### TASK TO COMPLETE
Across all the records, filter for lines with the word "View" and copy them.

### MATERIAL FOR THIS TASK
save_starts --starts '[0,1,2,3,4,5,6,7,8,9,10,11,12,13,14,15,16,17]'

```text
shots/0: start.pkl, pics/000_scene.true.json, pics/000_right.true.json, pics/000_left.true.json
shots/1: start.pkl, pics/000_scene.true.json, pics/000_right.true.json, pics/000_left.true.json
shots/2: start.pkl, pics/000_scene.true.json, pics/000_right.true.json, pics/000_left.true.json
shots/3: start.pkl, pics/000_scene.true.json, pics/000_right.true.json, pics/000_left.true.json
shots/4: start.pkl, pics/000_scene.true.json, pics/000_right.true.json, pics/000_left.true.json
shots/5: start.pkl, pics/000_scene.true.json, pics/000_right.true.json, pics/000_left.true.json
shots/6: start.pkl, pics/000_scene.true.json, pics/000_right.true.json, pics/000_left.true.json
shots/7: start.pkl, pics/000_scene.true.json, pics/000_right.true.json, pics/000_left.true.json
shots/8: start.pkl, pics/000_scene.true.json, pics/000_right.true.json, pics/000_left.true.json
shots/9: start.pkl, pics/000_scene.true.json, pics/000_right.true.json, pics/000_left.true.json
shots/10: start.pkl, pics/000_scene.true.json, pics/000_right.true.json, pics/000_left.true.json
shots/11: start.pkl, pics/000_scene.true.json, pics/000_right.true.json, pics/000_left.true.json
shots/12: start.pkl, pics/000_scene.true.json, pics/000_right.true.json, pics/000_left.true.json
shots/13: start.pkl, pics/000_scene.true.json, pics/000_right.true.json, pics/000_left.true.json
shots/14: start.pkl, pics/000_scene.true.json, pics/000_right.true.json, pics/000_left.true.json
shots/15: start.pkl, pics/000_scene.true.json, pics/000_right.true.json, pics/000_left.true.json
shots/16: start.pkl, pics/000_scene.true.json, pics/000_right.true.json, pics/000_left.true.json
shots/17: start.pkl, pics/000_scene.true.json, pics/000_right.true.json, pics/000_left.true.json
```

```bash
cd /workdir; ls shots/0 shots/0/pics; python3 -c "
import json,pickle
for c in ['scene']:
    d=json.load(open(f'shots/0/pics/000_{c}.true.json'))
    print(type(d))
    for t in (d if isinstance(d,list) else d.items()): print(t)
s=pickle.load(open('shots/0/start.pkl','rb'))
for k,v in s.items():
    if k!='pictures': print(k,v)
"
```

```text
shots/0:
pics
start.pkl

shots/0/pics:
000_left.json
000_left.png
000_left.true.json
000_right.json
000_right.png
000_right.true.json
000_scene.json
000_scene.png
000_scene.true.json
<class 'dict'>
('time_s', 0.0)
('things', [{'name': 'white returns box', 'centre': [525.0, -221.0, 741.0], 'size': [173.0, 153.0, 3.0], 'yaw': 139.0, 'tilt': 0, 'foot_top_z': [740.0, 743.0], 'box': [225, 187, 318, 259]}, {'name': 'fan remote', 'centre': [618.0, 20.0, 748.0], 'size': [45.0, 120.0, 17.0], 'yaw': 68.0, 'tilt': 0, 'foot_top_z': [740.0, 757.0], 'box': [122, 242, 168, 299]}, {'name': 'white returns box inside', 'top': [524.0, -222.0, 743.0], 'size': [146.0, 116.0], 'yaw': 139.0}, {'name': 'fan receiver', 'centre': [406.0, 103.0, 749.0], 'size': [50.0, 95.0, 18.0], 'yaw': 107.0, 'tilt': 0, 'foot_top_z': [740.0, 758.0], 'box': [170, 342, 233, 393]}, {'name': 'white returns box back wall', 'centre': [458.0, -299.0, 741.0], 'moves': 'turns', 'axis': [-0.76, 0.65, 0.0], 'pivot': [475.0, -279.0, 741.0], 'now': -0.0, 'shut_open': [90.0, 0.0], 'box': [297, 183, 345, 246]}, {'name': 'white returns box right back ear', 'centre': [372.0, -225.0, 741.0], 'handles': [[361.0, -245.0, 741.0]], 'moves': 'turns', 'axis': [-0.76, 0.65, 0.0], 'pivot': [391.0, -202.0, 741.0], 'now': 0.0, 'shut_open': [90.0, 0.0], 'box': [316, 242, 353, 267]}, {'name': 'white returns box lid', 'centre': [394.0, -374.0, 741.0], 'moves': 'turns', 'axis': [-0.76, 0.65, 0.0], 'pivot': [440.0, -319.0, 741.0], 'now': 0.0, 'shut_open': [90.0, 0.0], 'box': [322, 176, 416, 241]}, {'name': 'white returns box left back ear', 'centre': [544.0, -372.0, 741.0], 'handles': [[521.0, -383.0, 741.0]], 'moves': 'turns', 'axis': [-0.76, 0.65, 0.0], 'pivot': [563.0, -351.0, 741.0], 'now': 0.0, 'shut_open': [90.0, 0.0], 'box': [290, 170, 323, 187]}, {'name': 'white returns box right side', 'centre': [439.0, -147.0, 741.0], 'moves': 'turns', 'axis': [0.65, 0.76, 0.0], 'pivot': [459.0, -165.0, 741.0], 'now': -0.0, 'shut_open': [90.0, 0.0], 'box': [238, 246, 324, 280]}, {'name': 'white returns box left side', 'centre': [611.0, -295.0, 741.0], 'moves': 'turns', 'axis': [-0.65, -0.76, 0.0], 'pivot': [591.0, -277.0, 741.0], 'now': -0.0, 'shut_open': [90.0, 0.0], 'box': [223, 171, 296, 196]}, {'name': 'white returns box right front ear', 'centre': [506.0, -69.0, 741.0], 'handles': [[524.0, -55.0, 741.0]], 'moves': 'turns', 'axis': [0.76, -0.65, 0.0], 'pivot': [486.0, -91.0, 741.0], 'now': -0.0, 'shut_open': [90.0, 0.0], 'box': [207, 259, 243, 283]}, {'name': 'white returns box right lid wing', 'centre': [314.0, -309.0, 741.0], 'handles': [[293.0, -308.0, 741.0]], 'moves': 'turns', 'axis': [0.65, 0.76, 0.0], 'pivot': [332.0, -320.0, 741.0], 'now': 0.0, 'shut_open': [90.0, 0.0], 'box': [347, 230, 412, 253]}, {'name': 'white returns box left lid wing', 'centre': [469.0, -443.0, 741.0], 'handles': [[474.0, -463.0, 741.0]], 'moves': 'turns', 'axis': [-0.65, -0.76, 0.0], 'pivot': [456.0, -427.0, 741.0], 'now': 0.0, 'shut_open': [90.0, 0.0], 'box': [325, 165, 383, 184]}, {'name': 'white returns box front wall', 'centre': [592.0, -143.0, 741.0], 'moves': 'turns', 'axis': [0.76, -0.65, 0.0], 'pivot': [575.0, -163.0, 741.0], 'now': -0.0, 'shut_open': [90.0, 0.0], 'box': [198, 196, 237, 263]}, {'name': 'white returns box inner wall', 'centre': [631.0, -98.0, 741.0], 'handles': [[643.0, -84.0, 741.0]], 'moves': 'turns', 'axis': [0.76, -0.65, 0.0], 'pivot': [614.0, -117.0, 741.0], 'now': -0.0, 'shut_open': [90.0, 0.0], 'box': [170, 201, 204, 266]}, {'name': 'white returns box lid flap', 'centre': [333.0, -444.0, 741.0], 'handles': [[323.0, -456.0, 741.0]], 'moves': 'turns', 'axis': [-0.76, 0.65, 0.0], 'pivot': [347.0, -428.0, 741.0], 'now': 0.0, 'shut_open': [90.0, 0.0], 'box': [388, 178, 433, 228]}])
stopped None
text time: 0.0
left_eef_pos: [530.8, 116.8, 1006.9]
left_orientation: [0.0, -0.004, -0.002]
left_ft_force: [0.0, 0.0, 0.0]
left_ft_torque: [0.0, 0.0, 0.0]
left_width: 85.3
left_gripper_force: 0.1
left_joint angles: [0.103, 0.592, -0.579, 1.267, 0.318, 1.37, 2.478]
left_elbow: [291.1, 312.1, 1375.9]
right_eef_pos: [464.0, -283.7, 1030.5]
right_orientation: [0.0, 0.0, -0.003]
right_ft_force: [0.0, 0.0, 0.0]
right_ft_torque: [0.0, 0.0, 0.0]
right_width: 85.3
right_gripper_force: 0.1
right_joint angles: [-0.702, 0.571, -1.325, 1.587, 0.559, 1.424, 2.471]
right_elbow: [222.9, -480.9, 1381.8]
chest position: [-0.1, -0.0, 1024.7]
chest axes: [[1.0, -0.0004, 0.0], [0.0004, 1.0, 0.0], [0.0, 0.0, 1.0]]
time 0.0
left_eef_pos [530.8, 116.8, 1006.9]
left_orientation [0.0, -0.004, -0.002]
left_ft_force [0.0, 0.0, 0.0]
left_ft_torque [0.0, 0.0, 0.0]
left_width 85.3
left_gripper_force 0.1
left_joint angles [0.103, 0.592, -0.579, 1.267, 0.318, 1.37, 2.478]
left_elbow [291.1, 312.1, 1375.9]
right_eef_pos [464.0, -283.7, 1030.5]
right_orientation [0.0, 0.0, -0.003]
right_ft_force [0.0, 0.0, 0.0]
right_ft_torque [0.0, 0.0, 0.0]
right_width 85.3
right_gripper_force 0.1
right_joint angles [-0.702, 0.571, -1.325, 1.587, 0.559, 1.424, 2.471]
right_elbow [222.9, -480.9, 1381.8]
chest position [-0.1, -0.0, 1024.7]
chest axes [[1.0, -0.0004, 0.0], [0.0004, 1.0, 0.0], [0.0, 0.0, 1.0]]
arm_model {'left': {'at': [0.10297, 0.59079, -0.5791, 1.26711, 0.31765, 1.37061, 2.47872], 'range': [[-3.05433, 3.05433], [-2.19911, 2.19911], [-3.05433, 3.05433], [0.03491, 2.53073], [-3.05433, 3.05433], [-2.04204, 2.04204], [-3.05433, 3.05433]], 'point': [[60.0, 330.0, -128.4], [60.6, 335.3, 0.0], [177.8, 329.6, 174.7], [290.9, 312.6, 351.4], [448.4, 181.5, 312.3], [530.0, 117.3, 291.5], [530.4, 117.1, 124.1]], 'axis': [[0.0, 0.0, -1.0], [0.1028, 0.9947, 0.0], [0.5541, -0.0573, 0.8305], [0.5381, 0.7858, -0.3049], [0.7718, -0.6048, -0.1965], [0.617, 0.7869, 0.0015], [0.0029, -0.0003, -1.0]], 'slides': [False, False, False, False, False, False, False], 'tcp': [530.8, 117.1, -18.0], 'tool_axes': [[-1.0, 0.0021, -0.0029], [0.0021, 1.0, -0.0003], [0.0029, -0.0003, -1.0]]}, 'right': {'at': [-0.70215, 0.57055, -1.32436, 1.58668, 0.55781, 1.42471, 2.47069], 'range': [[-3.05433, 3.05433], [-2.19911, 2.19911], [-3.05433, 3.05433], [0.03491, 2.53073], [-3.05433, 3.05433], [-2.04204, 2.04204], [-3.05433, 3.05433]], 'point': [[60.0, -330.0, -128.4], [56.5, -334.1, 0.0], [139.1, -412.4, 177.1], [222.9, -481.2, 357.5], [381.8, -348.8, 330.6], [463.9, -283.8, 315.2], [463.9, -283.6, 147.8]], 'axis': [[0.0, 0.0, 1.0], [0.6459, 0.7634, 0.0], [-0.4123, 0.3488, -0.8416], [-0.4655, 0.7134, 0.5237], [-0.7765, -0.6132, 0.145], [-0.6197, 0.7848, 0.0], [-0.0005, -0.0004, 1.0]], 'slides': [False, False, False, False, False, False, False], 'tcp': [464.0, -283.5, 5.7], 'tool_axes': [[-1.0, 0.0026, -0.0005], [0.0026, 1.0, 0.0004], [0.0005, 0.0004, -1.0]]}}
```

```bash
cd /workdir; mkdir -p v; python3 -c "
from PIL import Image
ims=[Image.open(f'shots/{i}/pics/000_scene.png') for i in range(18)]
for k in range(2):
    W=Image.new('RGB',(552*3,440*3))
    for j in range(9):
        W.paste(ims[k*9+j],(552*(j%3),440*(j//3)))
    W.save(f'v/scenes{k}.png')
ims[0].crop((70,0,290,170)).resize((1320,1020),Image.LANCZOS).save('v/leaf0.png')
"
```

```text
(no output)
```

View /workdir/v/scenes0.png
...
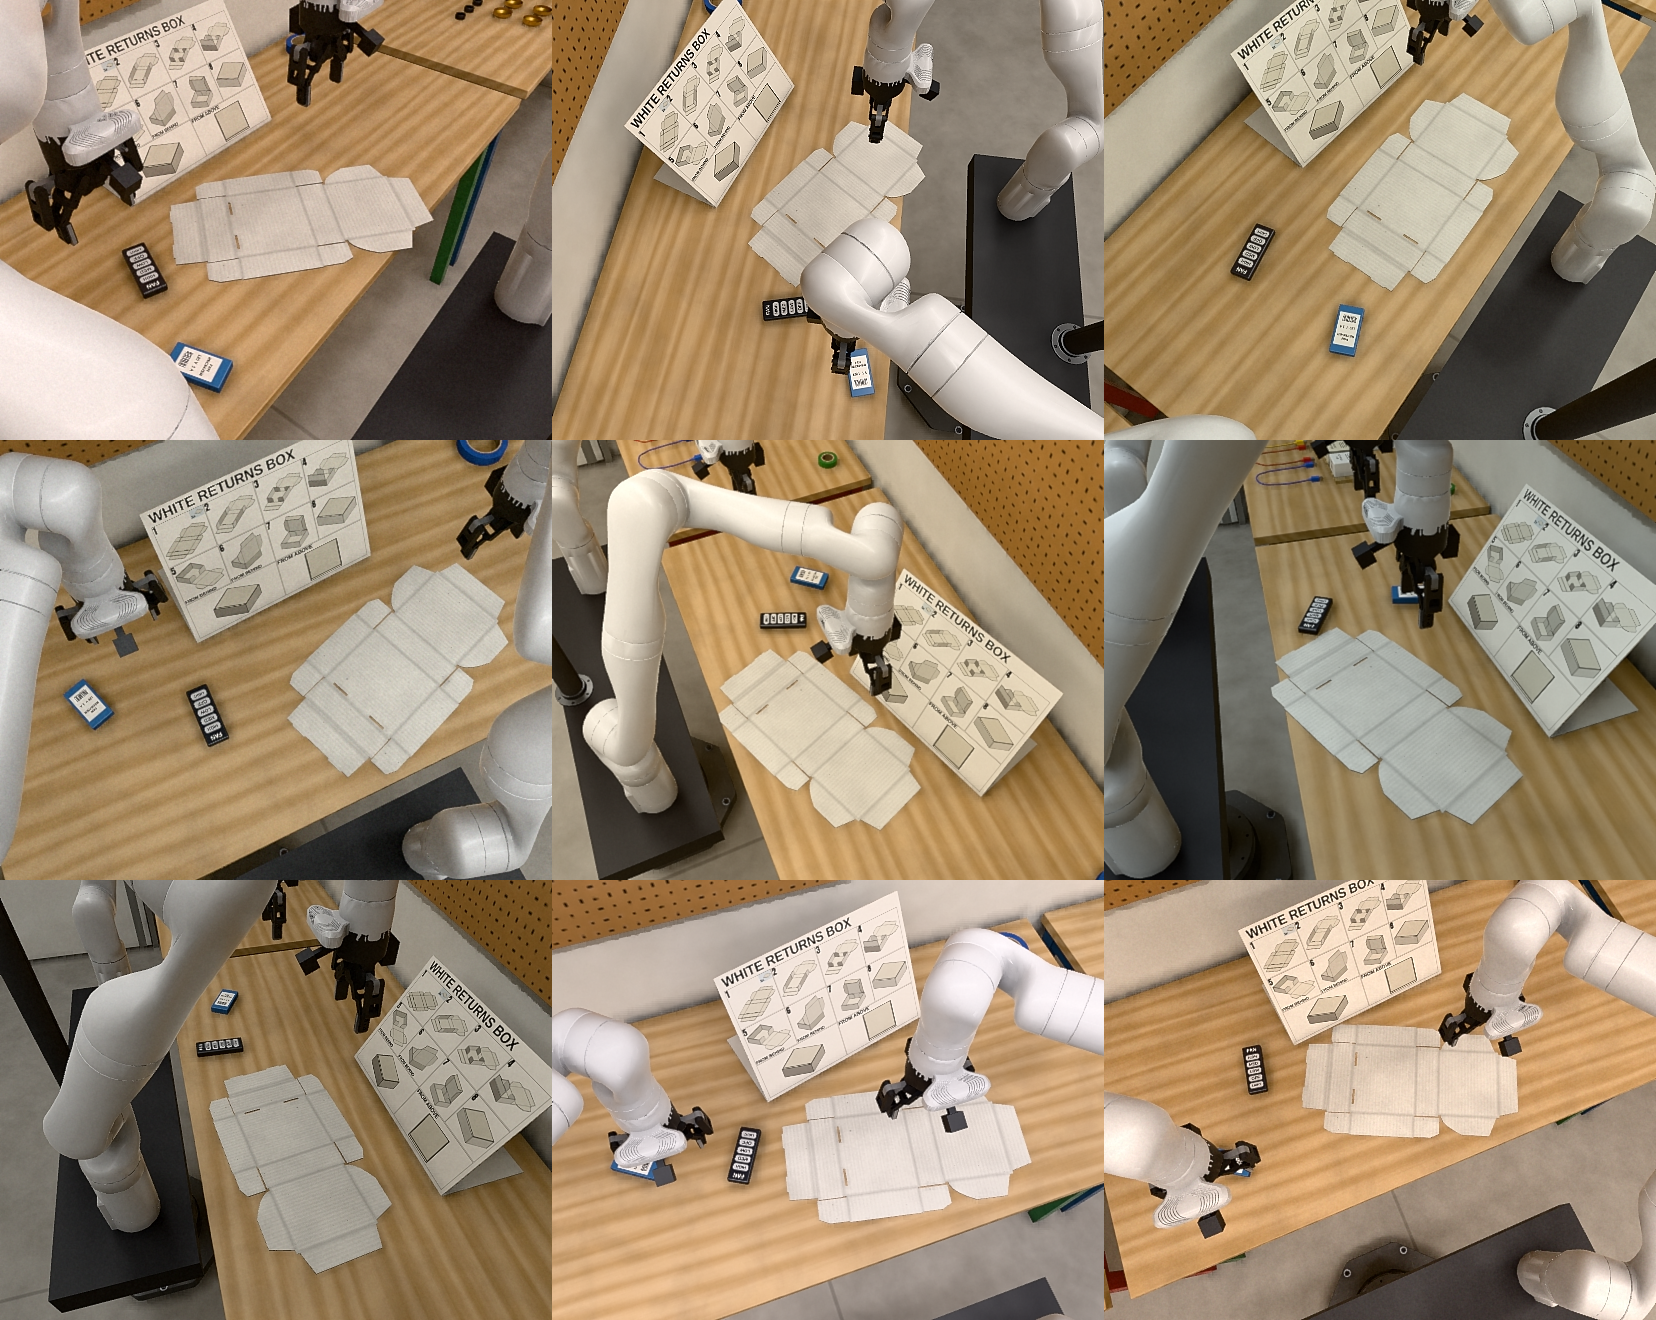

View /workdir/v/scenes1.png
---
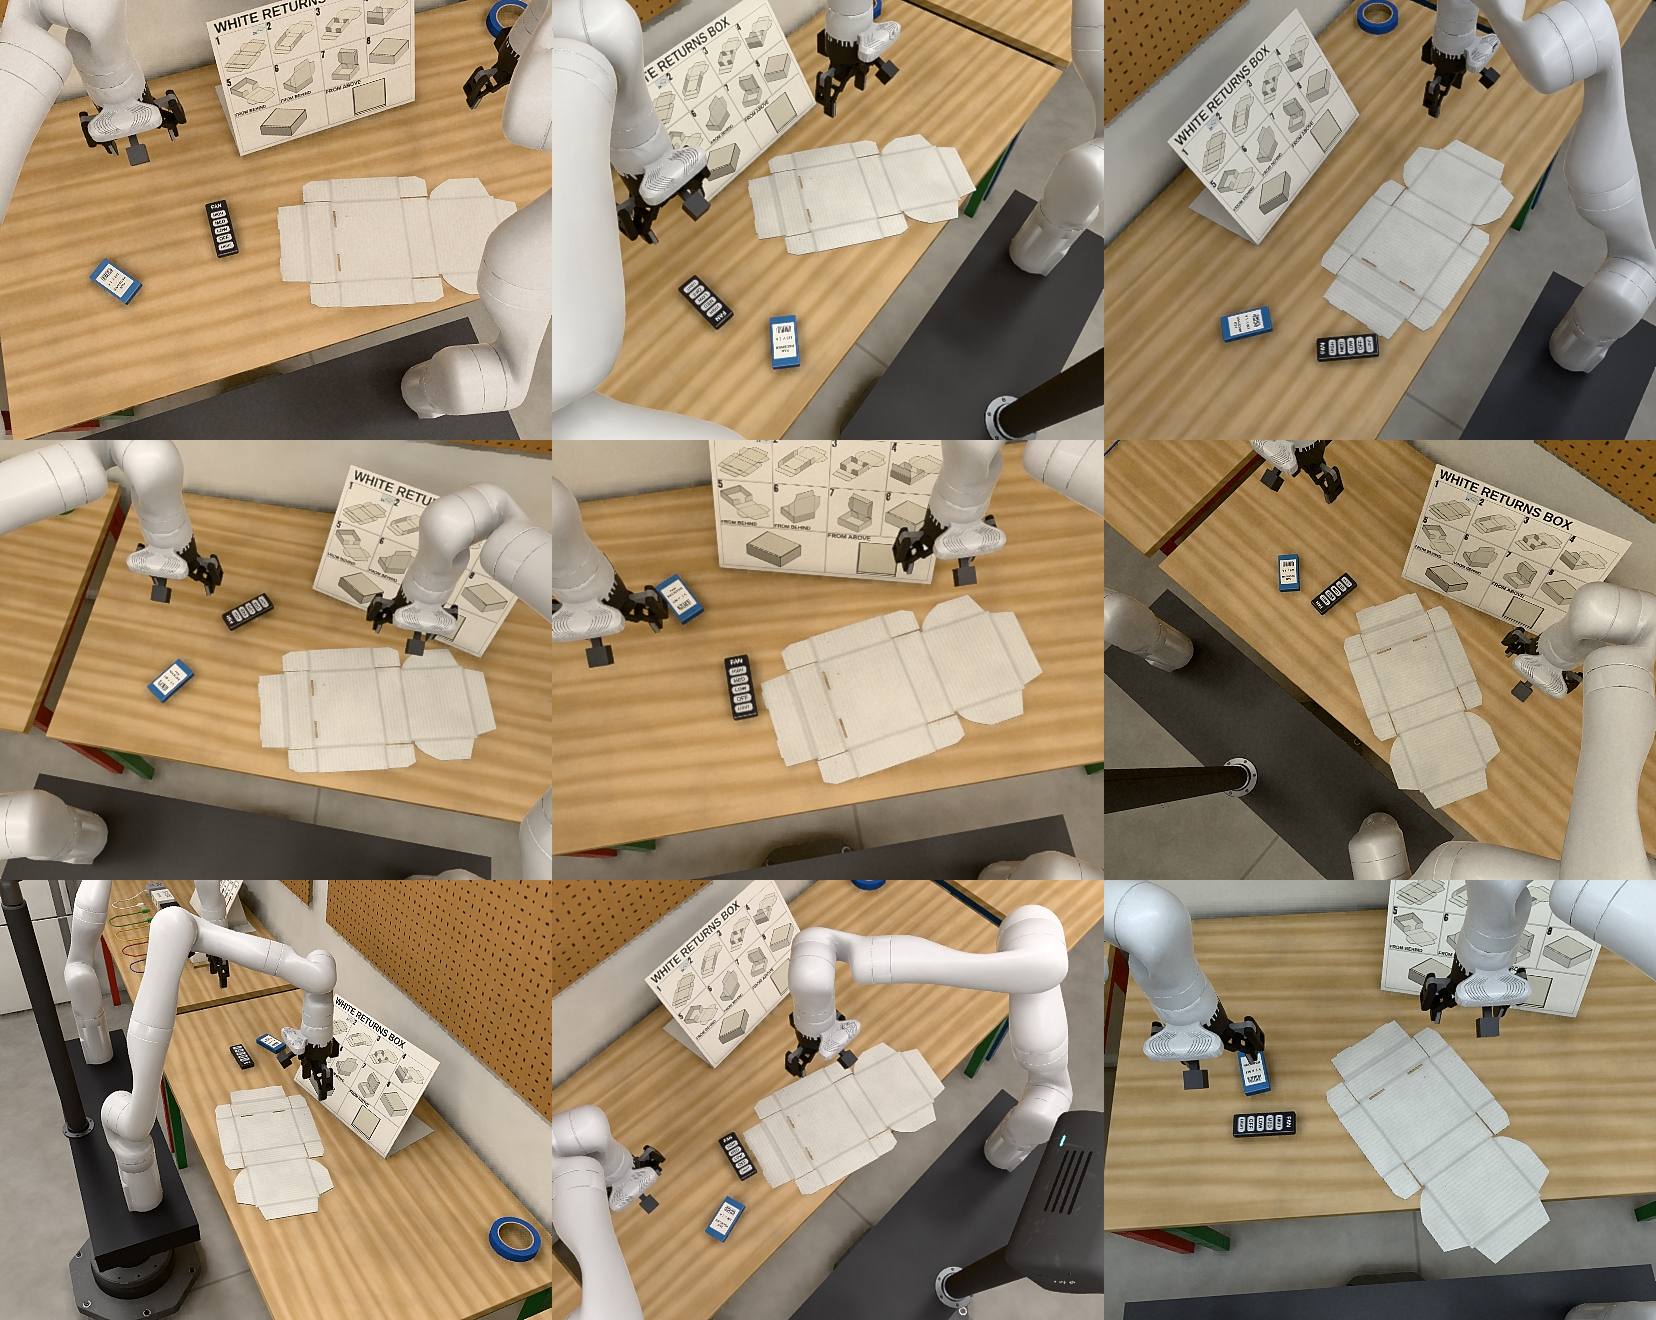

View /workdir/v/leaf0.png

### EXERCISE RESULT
View /workdir/v/scenes0.png
View /workdir/v/scenes1.png
View /workdir/v/leaf0.png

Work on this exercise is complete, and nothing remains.